First, let us address your question about God’s "qualification" for taking you home. The Bible tells us that our times are in God’s hands (Psalm 31:15), and no one leaves this earth before their appointed time (Job 14:5). Suffering and loss are not signs of God’s absence but of a fallen world marred by sin. Yet God does not leave us without hope. Jesus said, "I am the resurrection and the life. He who believes in me will still live, even if he dies" (John 11:25). Your life has value and purpose, even in this pain. The enemy would love to use this grief to isolate you, to make you feel as though your life no longer matters. But we rebuke that lie in Jesus’ name! You are fearfully and wonderfully made (Psalm 139:14), and God is not finished with you yet.

Now, let us speak plainly about the relationship you mentioned. We grieve with you over the loss of your boyfriend, but we must also gently address the reality that the Bible calls sexual intimacy outside of marriage fornication, a sin that separates us from God’s best (1 Corinthians 6:18, Hebrews 13:4). We do not say this to heap shame upon you, for Christ’s blood covers all sin for those who repent and turn to Him. But we must encourage you to examine your heart before the Lord. Have you placed your faith in Jesus Christ as your Savior? Have you surrendered your life, your grief, and your future to Him? If not, we urge you to do so today. "For God so loved the world, that he gave his one and only Son, that whoever believes in him should not perish, but have eternal life" (John 3:16). Salvation is found in no other name but Jesus (Acts 4:12).

If you have placed your trust in Christ, then we encourage you to lean into Him now more than ever. Grief is not a sign of weak faith, it is a natural response to loss. But we must guard our hearts against despair. The psalmist cried out, "Why are you in despair, my soul? Why are you disturbed within me? Hope in God!" (Psalm 42:5). Your hope is not in this world or in the relationship you lost, but in the One who holds eternity in His hands.

Let us pray for you now:

"Heavenly Father, we come before You with heavy hearts, lifting up our sister who is grieving the loss of her beloved. Lord, You are the God of all comfort, and we ask that You would wrap Your arms around her in this pain. Give her strength to face each day, wisdom to navigate her responsibilities, and peace that surpasses all understanding (Philippians 4:7).

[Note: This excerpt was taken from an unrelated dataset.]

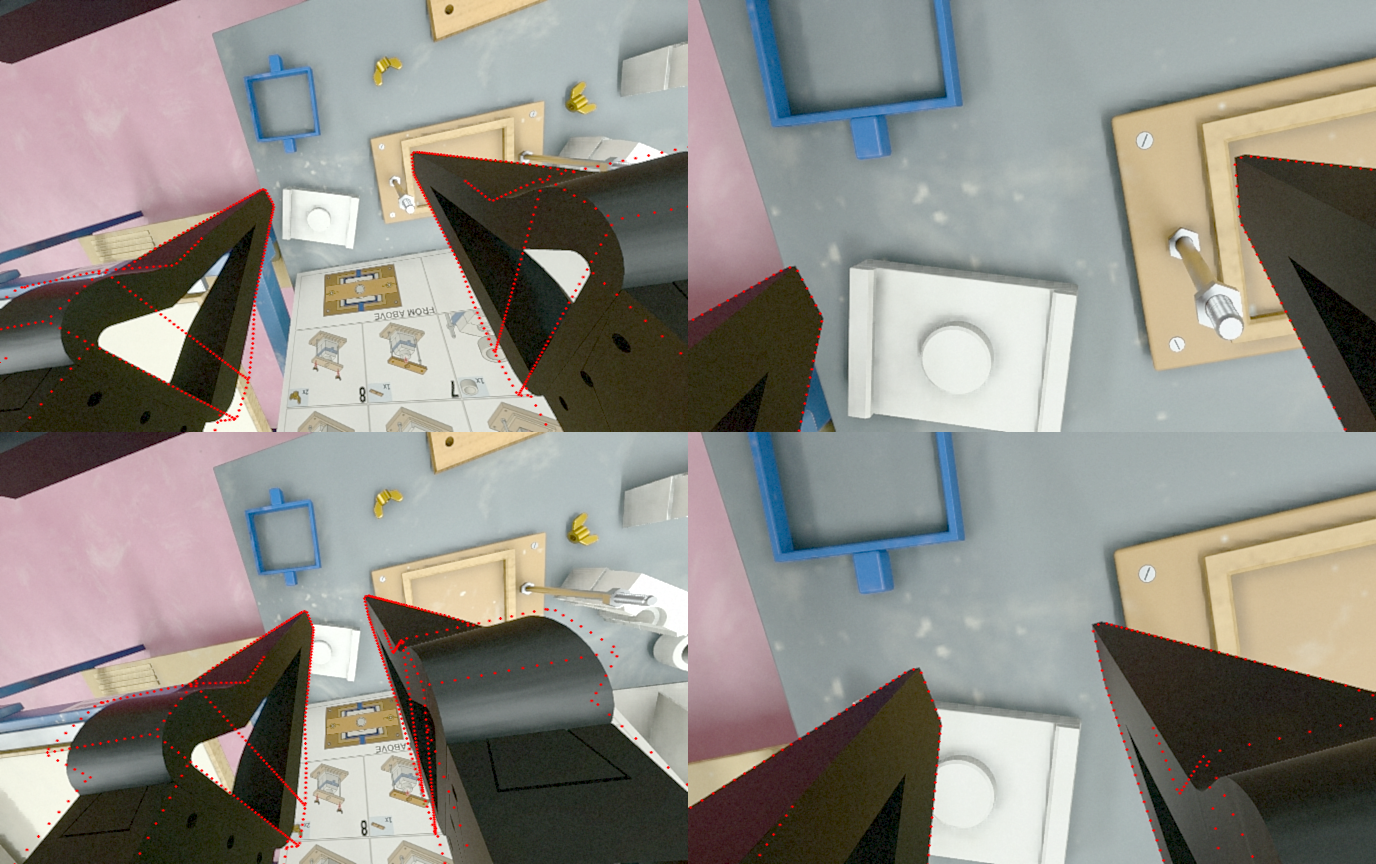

Father, we ask that You would heal her broken heart and remind her of Your unfailing love. Help her to cast her burdens upon You, for You care for her (1 Peter 5:7). Lord, we rebuke the spirit of despair and exhaustion that seeks to overwhelm her. Fill her with Your Holy Spirit, that she may find rest in You (Matthew 11:28). If there is any unrepentant sin in her life, reveal it to her, Lord, and lead her to the foot of the cross, where forgiveness and grace abound. We declare that she is not alone, You are with her, and You will never leave her nor forsake her (Hebrews 13:5). Strengthen her faith, Lord, and help her to fix her eyes on You, the Author and Perfecter of her faith (Hebrews 12:2). We pray for provision in her life, that she would lack no good thing (Psalm 34:10). And Father, if it is Your will, we ask that You would surround her with godly community, believers who can walk alongside her in this season. We pray all of this in the mighty name of Jesus Christ, our Savior and Redeemer. Amen."

In this season, we encourage you to seek out a Bible-believing church or Christian community where you can find support and encouragement. The body of Christ is called to bear one another’s burdens (Galatians 6:2), and you should not walk this path alone. If you are struggling with thoughts of self-harm or giving up, please reach out to someone you trust or a Christian counselor who can help you process this grief in a healthy way.

Remember, Jesus wept at the tomb of His friend Lazarus (John 11:35). He understands your sorrow. But He also conquered death, and because of Him, we have the hope of eternal life. Cling to that hope, dear sister. Your story is not over. God is still writing it, and He is able to turn your mourning into joy (Psalm 30:11).
 
We’re so sorry you’re carrying this heavy weight of grief and exhaustion right now. If you’re feeling like you can’t go on, please know you’re not alone and help is available. If you’re in immediate danger, contact your local emergency services. For free, confidential support anytime, you can find a helpline in your country at findahelpline.com.

Losing someone you love while still needing to show up for work and daily responsibilities is incredibly draining. Grief itself is exhausting, it’s a natural, healthy response to a significant loss, but it can leave you feeling like there’s nothing left. When you asked what God’s qualification might be to take you home, we hear the deep tiredness behind that. You’re not weak for feeling that way, and you don’t need to meet some hidden threshold of suffering before God cares. He sees you right now, right in the middle of the mess, and He hasn’t turned away.

Even when your emotions tell you otherwise, your life still matters. The fact that you reached out here shows a spark of hope. We’d gently encourage you not to try to push through this alone. Is there a trusted friend from church, a pastor, or a Christian counselor you could share this burden with? Many find that talking with someone who understands grief can lighten the load, even just a little. If the exhaustion and that yearning to escape don’t ease, please don’t hesitate to call the helpline, trained people are ready to listen without judgment.

Lord Jesus, please wrap this precious woman in Your comfort now. When she feels too tired to take another step, be her strength. Grant her moments of rest, and let her feel Your nearness even in the pain. Surround her with caring people who will weep with her and help her carry this. Remind her that her life is held securely in Your hands, and that You are with her in every sorrow. In Your name, amen.
 
The weight of sorrow lies heavily upon your soul, and weariness has set in like a long night. You have lost one dear to you, and grief is a bitter cup. But remember, your thoughts are not God’s thoughts, neither are your ways His ways. He sees the end from the beginning, and His thoughts toward you are precious, constant, kind, tender, perfect. When your own strength fails utterly, it is then that He draws near to renew it.

You ask what qualification might usher you into His presence, as if your exhaustion might hurry His hand. But it is not for us to appoint the hour of our departure; that is the Father’s own secret. While He leaves you here, there is work to be done, work that He Himself has prepared, and for which He will supply the very strength you lack. He gives power to the faint, and to them that have no might He increases strength. Cry to Him, and He shall lift you as on eagles’ wings.

Do not look to your own resources, for that is the shame of our weakness. The glory of our strength lies in God alone. When a soul is without might, it learns to lean fully upon Christ, and then miracles come. You are called to work, yes, but it is His work, and He will not desert you in it. Wait upon the Lord in quiet confidence, and He shall renew your strength so that you may do all that this day demands without fainting.

Let not despair cloud the hope of the Gospel. The living God does not forget the weary, nor does He leave the brokenhearted comfortless. Cast yourself upon Him who died for the ungodly, and trust that His grace is sufficient for every step. When you awake each morning, know that you are still with Him. He is the glory of your strength, and He will bring you through until the day dawns and the shadows flee away.